The cost of medical care (from monthly insurance premiums to doctor’s visits and suturing costs) has been rising each year, placing a heavy burden on Californians. As a result, many people end up postponing or skipping the care they need.
To contain costs, California will create an Affordable Care Agency in 2022, and the board on Wednesday voted to phase in statewide spending targets. The goal would limit growth in spending by payers, including individuals, employers and governments, to 3.5% next year and steadily decline to 3% by 2029.
The plan was supported by consumer advocacy groups but criticized by industry groups as unrealistic and potentially leading to cuts in patient care.
“This is an important step toward containing health care costs over the long term and encouraging the health care industry to make much-needed changes,” said California Health and Human Services Secretary, who chairs the Affordable Care Commission. said Dr. Mark Gurley.
Over the past 20 years, health spending has increased by an average of 5.4% each year. Meanwhile, median household income is increasing by an average of 3% per year.
“When I started working in Monterey 10, maybe 11, 12 years ago, I was paying $67 a month for me and my kids,” said Jen Villa, a Monterey high school teacher, in the 2016 Affordable Care Award. He said this at the Board of Directors meeting. march. “Fast forward to here and you’ll pay $508.”
At the press conference, Villa revealed that he suffers from diverticulitis, a condition in which part of the digestive tract becomes inflamed and infected.
“I don’t go to the hospital because I can’t pay the copay,” she says. “I don’t go to the doctor because I can’t afford medicine. I went to the panaderia and asked the guy to not even give me a pack, just one tablet of penicillin that cost $20, and to support me until the pain goes away. Ta.”
Starting in 2026, the agency plans to gradually impose spending caps on medical institutions by holding them accountable.
“Progressive enforcement approaches include technical assistance, requests for explanations at public meetings, the imposition of performance improvement plans, and ultimately the assessment of fines where warranted.” the ministry said in a press release.
Laurel Lucia researches health care affordability at the UC Berkeley Labor Center, which advocates for working families. She said mandatory statewide spending targets put downward pressure on the health care system.

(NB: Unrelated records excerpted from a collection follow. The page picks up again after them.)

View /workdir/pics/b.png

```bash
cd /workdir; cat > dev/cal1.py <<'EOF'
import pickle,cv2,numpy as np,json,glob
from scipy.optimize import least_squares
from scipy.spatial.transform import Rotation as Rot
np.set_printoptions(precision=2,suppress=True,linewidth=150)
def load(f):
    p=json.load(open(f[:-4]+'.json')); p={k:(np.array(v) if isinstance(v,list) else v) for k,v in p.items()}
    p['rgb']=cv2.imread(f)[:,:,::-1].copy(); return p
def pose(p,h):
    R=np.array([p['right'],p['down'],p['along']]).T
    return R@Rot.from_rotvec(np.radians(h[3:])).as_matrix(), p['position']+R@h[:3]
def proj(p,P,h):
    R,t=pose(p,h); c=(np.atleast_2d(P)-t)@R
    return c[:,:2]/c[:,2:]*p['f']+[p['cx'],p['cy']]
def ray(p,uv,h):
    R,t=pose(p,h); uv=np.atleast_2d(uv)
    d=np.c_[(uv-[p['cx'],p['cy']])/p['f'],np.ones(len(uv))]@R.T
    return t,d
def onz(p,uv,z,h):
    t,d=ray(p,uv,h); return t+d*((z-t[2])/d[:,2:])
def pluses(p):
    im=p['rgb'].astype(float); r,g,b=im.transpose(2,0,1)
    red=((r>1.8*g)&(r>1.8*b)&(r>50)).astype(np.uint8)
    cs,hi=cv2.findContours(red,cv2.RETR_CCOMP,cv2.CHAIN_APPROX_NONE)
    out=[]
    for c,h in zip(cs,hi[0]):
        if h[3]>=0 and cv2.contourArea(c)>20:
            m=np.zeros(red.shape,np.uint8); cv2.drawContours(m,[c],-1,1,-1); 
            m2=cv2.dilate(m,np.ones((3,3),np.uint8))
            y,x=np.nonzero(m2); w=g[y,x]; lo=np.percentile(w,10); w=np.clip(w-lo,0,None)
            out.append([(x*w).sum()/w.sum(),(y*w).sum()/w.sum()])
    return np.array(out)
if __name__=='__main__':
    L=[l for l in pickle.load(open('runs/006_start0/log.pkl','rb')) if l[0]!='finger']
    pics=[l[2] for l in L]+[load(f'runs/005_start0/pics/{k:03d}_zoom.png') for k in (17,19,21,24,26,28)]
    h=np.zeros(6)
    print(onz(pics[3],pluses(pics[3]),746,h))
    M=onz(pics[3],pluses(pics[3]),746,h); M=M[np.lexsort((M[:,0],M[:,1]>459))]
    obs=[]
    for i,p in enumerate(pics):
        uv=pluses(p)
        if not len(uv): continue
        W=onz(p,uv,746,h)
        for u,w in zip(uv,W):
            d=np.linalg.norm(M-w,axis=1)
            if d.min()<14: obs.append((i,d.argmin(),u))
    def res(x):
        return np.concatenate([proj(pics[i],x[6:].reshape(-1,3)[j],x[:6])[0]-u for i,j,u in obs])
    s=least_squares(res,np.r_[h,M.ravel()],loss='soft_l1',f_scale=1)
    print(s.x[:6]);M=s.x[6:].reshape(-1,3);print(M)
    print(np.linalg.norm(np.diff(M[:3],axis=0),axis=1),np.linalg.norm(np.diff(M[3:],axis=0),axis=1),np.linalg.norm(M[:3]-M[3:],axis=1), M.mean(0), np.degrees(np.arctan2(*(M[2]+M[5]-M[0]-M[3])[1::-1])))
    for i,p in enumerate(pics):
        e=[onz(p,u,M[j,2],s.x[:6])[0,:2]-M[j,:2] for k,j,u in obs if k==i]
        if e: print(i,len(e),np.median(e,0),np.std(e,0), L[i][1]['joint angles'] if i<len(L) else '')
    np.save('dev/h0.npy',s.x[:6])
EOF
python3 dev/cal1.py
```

“This shifts some of the responsibility to health care providers to figure out how to slow spending growth,” she said.
Lucia said healthcare organizations could use more incentives to spend resources effectively.
“There is a lot of waste in the health care system right now, and there are opportunities to reduce government spending and increase access to preventive care,” she said.
Anthony Wright of the nonprofit Health Access supported the 3% recommendation.
“From the perspective of many payers and patients in our health care system, this is a relatively modest goal. But we have to start somewhere,” he said.
Eight states, including Massachusetts, Washington and Oregon, have set similar spending targets and are seeing slower growth.
“Some people may debate whether the speed limit should be 55 or 65, but I think they and I both recognize that it’s important to have a speed limit.” Mr. Wright said.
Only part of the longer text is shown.